Stephan runs Coach Development at GRS. GRS hires "coaches" - young people from the townships they work in - to run its educational soccer camps. While a coach, these young people get training through the 2-year Coach Development program to make them more job-ready. I worked with Stephan on a few ideas to improve their program - ways to use American interns more effectively, making a pitch for more dedicated coach development resources at Grassroot Soccer sites, coming up with a strategy for connecting with local companies to mentor coaches, focusing effort on a list of specific desired outcomes that included passing that basic numeracy and literacy test.
One of the things I found interesting about Stephan was how hyper-aware he was of being a white, male, Afrikaaner South African. We had a few conversations about training that coaches receive from site staff, and the language this training is conducted in. Because site staff and coaches generally all grow up in the same township, everyone's native language is generally not English. So these sessions usually happen in that native language (here in Cape Town, at the Khayelitsha site, it is Xhosa). There are a couple problems with this approach, one being that Stephan and the HQ staff (who design the courses and want to oversee them) don't speak Xhosa, and therefore can't really do any quality control on these courses.

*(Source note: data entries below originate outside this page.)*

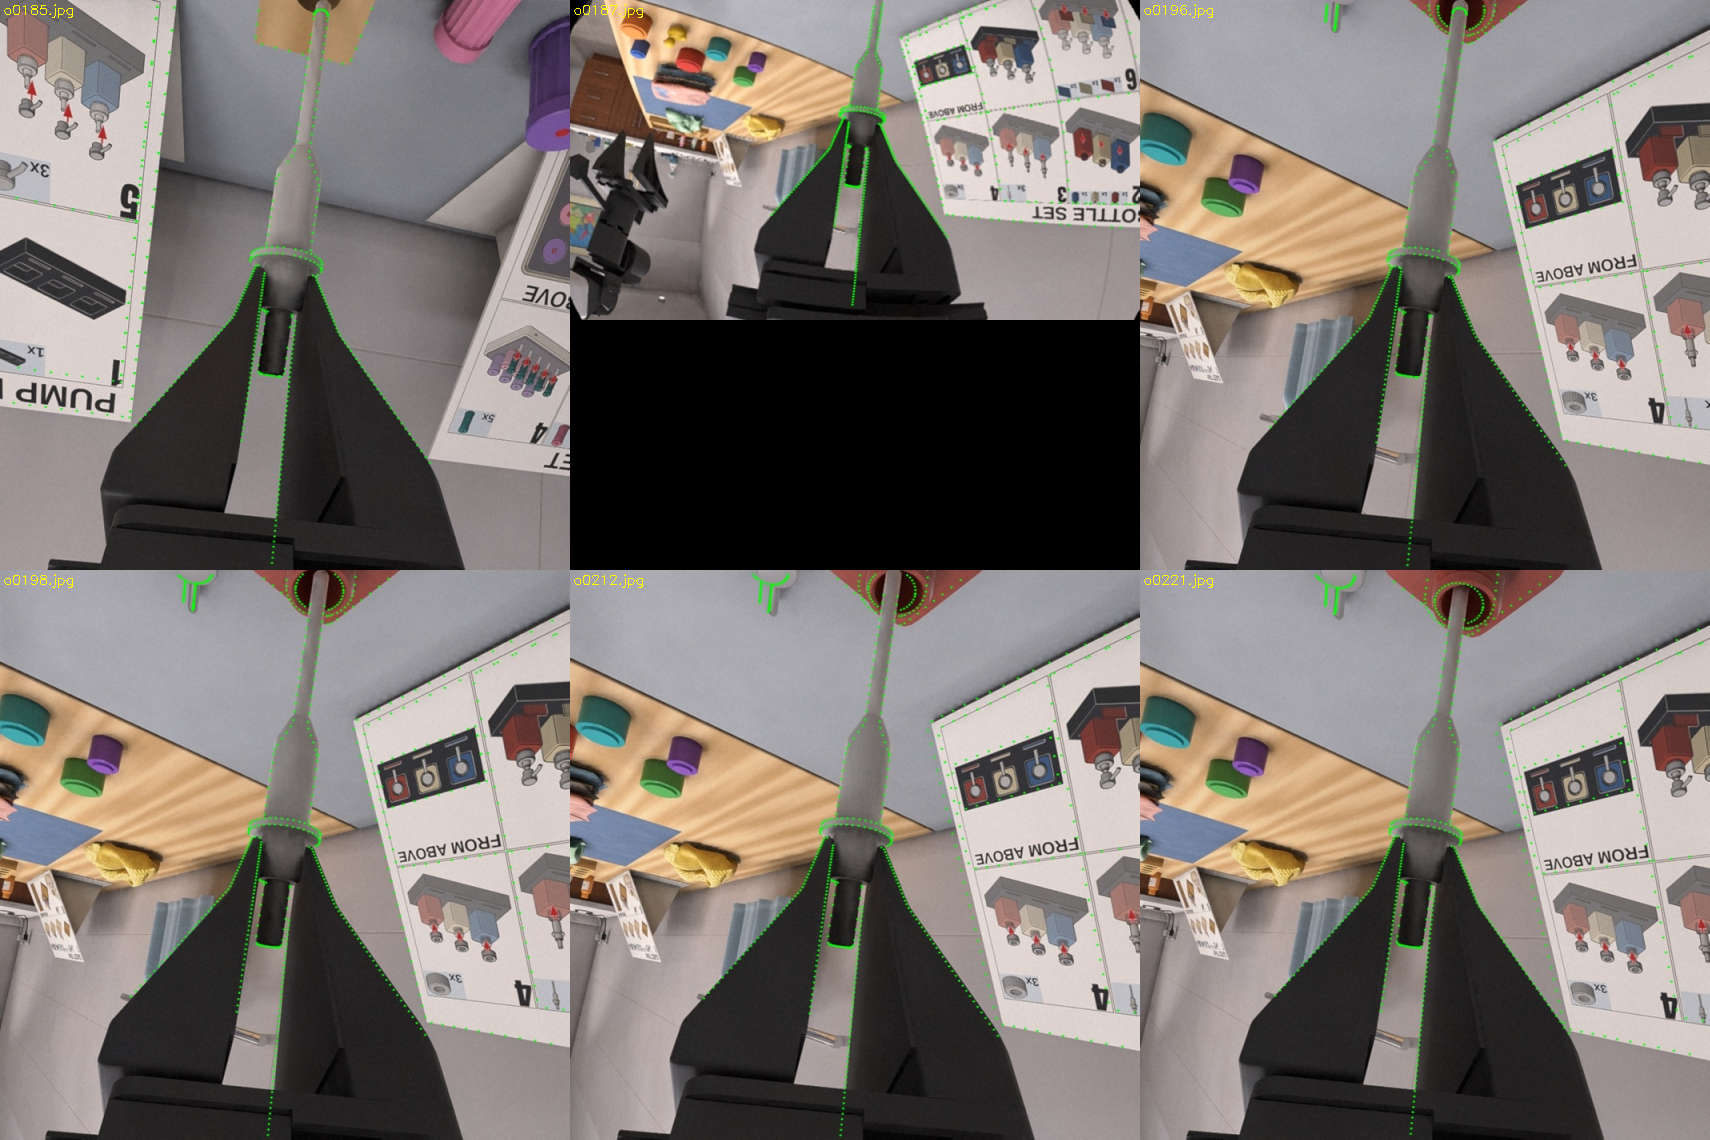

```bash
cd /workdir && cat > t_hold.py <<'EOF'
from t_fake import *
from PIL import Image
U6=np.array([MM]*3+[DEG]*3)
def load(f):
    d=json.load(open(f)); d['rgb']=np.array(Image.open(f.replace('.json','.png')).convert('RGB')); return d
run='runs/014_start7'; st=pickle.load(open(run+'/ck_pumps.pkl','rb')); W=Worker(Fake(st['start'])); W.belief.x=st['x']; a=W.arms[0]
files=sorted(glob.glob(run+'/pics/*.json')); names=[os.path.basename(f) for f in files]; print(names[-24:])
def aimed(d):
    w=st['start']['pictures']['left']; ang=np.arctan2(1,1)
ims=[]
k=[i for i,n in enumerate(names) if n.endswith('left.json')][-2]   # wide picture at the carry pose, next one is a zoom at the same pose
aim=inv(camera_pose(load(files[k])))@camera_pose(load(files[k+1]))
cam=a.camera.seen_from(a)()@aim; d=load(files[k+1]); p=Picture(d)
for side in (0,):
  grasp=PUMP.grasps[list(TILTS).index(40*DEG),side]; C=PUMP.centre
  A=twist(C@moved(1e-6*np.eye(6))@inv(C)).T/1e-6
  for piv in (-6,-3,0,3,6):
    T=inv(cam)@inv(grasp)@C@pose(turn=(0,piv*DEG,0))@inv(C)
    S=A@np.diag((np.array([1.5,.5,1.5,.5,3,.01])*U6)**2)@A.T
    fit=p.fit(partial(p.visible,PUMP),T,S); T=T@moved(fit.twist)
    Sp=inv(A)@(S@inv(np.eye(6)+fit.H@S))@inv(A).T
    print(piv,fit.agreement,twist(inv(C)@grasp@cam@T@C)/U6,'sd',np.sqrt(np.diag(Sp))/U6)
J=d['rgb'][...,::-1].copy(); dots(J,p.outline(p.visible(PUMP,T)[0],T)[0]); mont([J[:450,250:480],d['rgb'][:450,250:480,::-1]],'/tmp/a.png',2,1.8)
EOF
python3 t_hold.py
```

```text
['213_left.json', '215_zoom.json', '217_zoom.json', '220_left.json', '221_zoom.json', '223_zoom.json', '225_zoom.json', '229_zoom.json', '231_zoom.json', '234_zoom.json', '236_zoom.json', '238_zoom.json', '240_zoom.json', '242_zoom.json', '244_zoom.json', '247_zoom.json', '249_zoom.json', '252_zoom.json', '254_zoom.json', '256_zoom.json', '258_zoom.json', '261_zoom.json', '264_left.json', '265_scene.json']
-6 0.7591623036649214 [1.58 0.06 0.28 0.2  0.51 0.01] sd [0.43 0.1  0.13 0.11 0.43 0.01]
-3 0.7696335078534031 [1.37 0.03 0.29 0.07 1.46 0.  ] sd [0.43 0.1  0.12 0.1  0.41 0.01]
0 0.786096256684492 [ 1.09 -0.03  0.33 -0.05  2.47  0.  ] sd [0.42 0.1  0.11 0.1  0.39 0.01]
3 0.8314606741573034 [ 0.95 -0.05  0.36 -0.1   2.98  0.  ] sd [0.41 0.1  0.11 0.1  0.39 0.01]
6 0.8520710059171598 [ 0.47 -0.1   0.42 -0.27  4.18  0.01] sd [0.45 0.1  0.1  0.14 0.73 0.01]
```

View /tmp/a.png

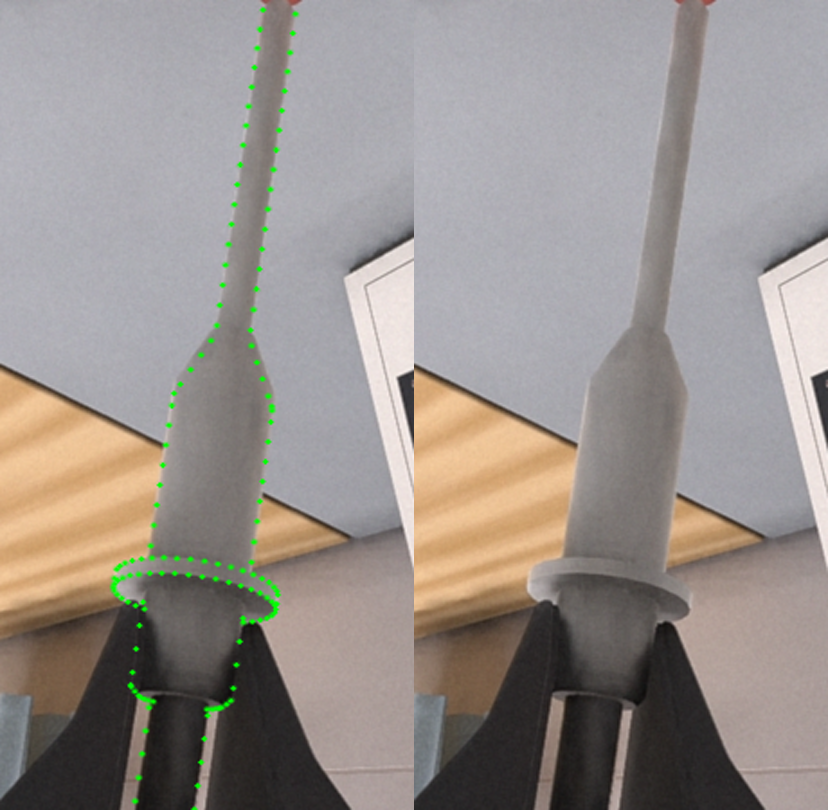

And one of the major weaknesses we identified with the current program is the inconsistent quality of these courses.
I wandered into the issue as an American without much background knowledge, and said, "Stephan, why don't these sessions get conducted in English? All these coaches will need to speak English in their job at some point, and speaking good English is a pre-requisite to getting a job. They need the practice." Makes sense, right?
Stephan, however, knows that until 1994, the National Party required that all schooling be conducted in Afrikaans. "It makes sense, but I am not the guy to go and tell these people what language they must speak!" Stephan believes, and perhaps it is true, that he carries some of the legacy of the past around with him every day - that the way he looks (cropped blond hair, blue eyes, fair skin) and speaks (Afrikaans accent) reminds people of the terrible past under Afrikaaner rule, and that every decision he makes is still weighted with the privilege he once had and still has to some extent.
But Stephan lives in Fishhoek - a middle-class suburb of Cape Town - and rides the train (something only black people do). The tires were stolen off his wife's car earlier this year when it was parked inside their gate. And he is dedicating his career to improving life for the poorest, most vulnerable South African children.